BTW--when you are finished with Captivating I would love to borrow it! (If you don't mind?)

Tony Myles said...

I liked Tipping Point, primarily because I listened to the audio version during road travel. Great stuff!

Anonymous said...

Many thanks for the Acts titles! I'm in the midst of writing a paper on Acts for my New Testament Foundations class and can add those to the list of titles to look up!

Mike Clawson said...

Re: Radical Reformission - The problem with Mark is not that he isn't willing to be relevant to the culture in order to preach the gospel. The problem is that his understanding of the gospel is warped. My suspicion is that by helping people become Christians he means helping them become arrogant, misogynistic, bible-thumping hyper-Calvinists.
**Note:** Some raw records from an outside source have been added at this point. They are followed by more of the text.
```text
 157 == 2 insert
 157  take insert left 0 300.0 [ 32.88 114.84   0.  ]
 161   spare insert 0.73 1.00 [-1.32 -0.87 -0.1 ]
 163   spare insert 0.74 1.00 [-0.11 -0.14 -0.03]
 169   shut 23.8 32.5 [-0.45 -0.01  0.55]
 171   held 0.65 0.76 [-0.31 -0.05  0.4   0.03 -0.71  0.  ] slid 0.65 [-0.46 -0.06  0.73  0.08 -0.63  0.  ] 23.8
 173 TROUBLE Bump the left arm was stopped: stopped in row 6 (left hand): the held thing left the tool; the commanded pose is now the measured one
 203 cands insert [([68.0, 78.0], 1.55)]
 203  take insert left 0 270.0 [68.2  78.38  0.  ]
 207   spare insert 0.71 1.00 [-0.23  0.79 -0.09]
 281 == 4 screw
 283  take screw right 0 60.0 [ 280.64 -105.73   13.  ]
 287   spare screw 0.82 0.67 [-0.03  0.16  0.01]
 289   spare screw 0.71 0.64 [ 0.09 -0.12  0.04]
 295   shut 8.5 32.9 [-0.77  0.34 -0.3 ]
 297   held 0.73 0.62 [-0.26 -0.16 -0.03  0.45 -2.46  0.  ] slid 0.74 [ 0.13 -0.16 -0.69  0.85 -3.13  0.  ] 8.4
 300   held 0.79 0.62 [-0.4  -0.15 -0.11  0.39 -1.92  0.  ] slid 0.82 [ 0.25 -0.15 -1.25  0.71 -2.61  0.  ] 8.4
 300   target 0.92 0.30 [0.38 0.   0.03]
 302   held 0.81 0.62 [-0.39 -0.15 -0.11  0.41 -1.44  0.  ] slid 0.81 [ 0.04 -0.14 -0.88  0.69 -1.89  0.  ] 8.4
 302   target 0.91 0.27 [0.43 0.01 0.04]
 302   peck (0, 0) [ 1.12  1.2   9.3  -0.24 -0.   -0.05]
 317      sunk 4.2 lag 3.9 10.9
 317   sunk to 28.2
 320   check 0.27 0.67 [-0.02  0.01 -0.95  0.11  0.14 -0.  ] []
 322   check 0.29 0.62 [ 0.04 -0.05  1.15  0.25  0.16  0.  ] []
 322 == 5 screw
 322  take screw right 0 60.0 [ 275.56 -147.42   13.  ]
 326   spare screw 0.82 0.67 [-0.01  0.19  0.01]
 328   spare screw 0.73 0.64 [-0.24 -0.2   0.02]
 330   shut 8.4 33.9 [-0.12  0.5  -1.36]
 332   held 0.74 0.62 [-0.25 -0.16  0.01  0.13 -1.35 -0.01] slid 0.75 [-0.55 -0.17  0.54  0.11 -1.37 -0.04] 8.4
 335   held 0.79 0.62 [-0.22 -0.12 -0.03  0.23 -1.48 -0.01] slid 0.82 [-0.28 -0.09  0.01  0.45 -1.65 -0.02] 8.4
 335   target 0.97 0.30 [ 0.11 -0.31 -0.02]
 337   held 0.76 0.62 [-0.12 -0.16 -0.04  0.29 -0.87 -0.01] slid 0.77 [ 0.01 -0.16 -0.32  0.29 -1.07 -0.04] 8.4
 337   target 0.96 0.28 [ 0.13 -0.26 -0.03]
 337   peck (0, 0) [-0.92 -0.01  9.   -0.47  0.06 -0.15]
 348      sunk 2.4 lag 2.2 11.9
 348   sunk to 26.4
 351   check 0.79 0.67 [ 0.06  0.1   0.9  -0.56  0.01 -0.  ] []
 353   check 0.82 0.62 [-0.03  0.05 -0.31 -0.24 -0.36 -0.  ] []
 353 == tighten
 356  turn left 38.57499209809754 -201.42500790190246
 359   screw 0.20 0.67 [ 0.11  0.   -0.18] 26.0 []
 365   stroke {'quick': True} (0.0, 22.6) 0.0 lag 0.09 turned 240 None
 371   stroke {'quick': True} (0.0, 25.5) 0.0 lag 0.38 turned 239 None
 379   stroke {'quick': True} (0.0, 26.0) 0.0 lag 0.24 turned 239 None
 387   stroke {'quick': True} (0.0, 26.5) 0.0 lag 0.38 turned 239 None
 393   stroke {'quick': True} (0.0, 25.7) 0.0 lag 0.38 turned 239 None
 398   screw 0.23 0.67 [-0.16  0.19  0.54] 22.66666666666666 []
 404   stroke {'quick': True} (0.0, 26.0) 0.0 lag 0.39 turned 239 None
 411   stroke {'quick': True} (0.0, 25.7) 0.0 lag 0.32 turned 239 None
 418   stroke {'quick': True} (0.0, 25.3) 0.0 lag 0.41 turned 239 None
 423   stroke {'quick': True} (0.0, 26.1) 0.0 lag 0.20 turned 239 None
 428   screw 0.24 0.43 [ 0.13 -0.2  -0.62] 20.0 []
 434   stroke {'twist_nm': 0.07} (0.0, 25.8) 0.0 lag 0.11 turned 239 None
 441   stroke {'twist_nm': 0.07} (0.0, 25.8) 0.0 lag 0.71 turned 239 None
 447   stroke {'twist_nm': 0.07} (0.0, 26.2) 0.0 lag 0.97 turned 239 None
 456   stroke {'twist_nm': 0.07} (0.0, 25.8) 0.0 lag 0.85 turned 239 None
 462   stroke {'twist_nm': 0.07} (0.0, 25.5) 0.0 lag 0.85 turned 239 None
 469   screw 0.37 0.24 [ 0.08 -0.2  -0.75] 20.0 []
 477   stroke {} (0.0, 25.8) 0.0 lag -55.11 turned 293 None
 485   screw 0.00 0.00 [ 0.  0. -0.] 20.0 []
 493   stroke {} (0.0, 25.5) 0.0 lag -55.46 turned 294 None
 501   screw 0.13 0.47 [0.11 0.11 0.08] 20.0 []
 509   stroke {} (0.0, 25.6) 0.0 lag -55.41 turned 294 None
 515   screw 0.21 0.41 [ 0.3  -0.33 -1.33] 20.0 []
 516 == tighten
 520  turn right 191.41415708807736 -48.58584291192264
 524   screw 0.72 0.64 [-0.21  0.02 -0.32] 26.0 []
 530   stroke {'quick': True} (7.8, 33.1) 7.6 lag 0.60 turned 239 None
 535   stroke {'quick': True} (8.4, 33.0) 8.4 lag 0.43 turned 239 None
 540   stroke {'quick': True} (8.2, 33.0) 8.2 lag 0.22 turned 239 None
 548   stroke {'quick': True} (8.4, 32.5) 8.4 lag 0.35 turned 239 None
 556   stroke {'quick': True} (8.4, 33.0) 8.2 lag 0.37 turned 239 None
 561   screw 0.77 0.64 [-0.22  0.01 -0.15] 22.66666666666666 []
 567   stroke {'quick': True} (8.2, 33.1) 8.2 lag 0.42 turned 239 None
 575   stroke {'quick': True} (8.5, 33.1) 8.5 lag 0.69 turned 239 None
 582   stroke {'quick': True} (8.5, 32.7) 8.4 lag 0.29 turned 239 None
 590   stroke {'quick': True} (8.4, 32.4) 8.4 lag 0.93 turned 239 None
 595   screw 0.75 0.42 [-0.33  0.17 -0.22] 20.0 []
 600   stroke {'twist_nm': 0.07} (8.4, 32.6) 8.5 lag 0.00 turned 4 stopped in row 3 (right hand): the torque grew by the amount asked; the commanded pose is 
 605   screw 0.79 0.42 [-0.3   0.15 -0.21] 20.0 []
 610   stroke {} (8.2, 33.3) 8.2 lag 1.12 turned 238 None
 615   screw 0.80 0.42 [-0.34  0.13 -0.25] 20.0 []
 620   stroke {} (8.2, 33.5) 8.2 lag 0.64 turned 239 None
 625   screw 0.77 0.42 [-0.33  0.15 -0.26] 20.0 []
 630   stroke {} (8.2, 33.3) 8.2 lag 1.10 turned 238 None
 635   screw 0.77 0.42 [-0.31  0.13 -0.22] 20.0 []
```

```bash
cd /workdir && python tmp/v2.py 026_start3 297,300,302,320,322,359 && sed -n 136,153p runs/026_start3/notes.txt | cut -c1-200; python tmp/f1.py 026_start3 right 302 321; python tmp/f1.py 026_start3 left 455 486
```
Sorry but that's just the impression that I consistently get from Mark. I'm sure he says some good things in his book, but after all the other hateful things I've read and heard from him, and the stories my friends in Seattle have told me about the emotional damage he and his church have caused to people (and especially women) in that city, I'm really not interested in hearing anything more from him.